Oh goodness, that's a hard question. Well, besides the recipes I've contributed here :)... I often find the things that I cook that I like best are fairly simple weeknight meals that are all about the ingredients. One that comes to mind was an evening a little while ago when I made pan roasted steak with a red wine sauce, molasses glazed brussels sprouts, and some roasted kabocha squash sprinkled with preserved lemon and olive oil. Simple and really delicious. Oh, and also, my husband and I went to Italy this fall for our honeymoon and got to take a cooking class with a hilarious nonna who spoke no English. But, with her we made mind-blowing bagna cauda, wonderful ravioli, and a stunning hazelnut cake with zabaglione (and that was only about 1/3 of the courses. It was a really good evening).
Describe your most spectacular kitchen disaster.
Well, I think the only major fire I've caused was when the cake I was baking for my youngest brother's confirmation set ablaze. That was bad. And actually, come to think of it, that's a lie. I've started other fires. Memorably, my mother accidentally gave our electric krumkake iron (for a particular Norwegian cookie) to Goodwill a couple of years ago. Urgently needing to make the cookies before Christmas and without time to get a new iron, we borrowed the neighbor's which you use stovetop, the old fashioned way. Being totally unused to this we overfilled the iron. This led to unstoppable batter overflow which promptly exploded into flames on the stove. We managed to put out the fire relatively easily. But, I think we only got about a half dozen cookies made total.
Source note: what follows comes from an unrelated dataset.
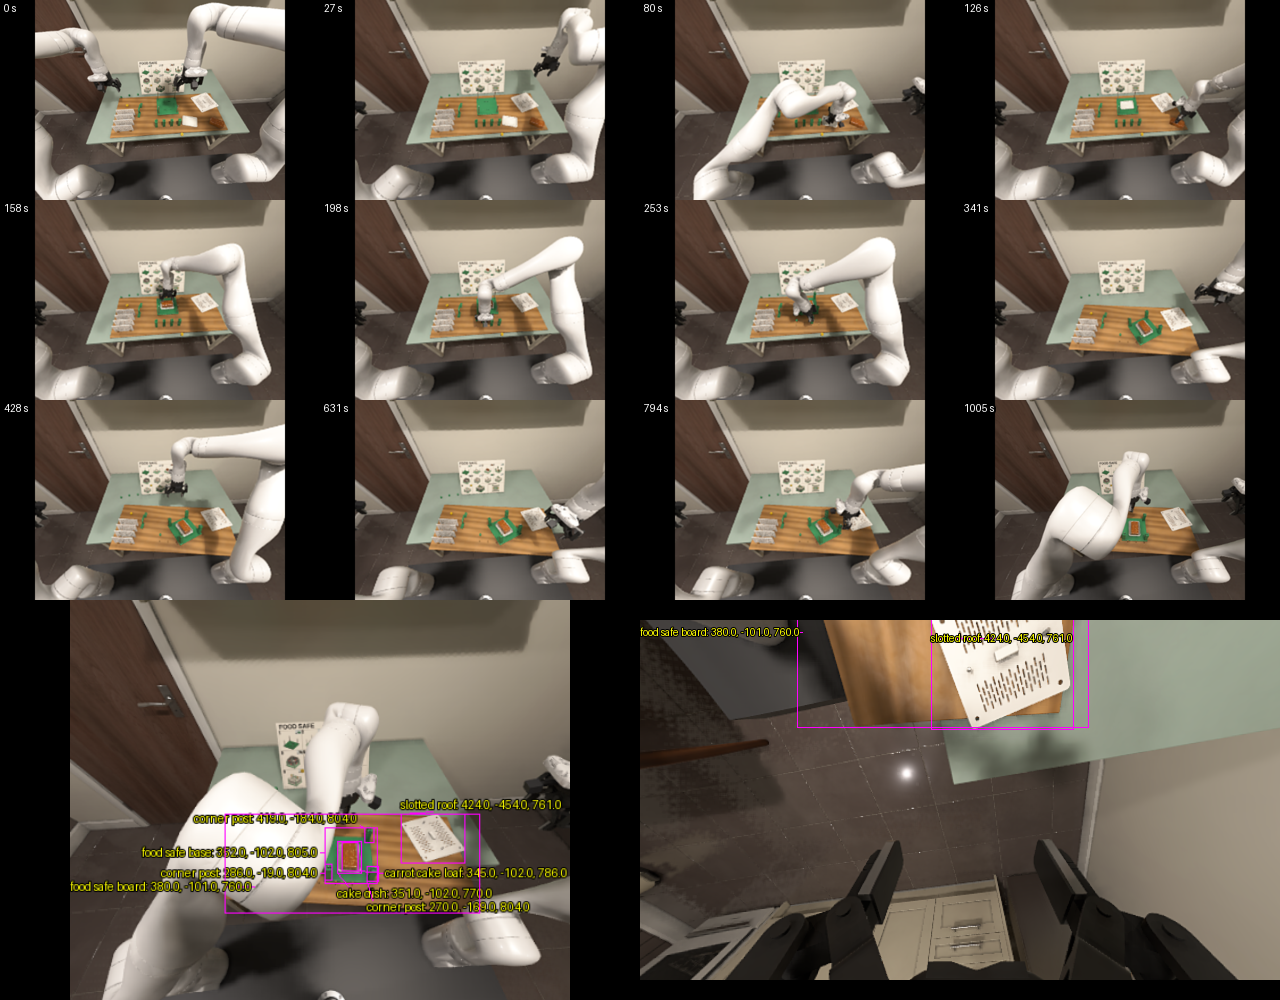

What is your idea of comfort food?
Norwegian food. Meatballs and gravy or fishcakes. I'm also a sucker for grilled cheese if I'm having a rough day.
Apron or no apron?
I try to remember to wear an apron because if I don't, I can guarantee that I'll spill something on myself within seconds.
What's your favorite food-related scene in a movie?
I love Babette's Feast. But, I also really love the scene in Chocolat where they discover the mayor in the chocolate shop covered with melted candy. That actually happened (sort of) to an acquaintance of mine, a vegan raw-foodist who also didn't eat any sugar. He was working for a catering company with some close friends of mine, and they had a disaster where the chocolate fountain exploded. My friends went to get someone to help fix it, and when they came back this other guy had gone semi-crazy in the face of all that chocolate and was shoveling it into his mouth and smearing it on his body!
If you could make a show-stopping dinner for one person, living or dead, who would it be?
My answer to this is different every day, I think. But, one person I'd always have liked to eat with is Oscar Wilde, clever and an appreciator of good food.
You prefer to cook: a. alone, b. with others, c. it depends on your mood
Usually alone, unless there's the time and relaxed atmosphere for orchestrating other people and how they can best pitch in. And, then there are some people who work similarly to me and we can just cook together easily with a minimum of instructing or consultation or anything and it turns out well.
When it comes to tidying up, you usually: a. clean as you cook, b. do all the dishes once you've finished cooking, c. leave the kitchen a shambles for your spouse/roommate/kids to clean.
I clean as I cook, but even so I usually leave a fairly decent disaster for my husband to clean up.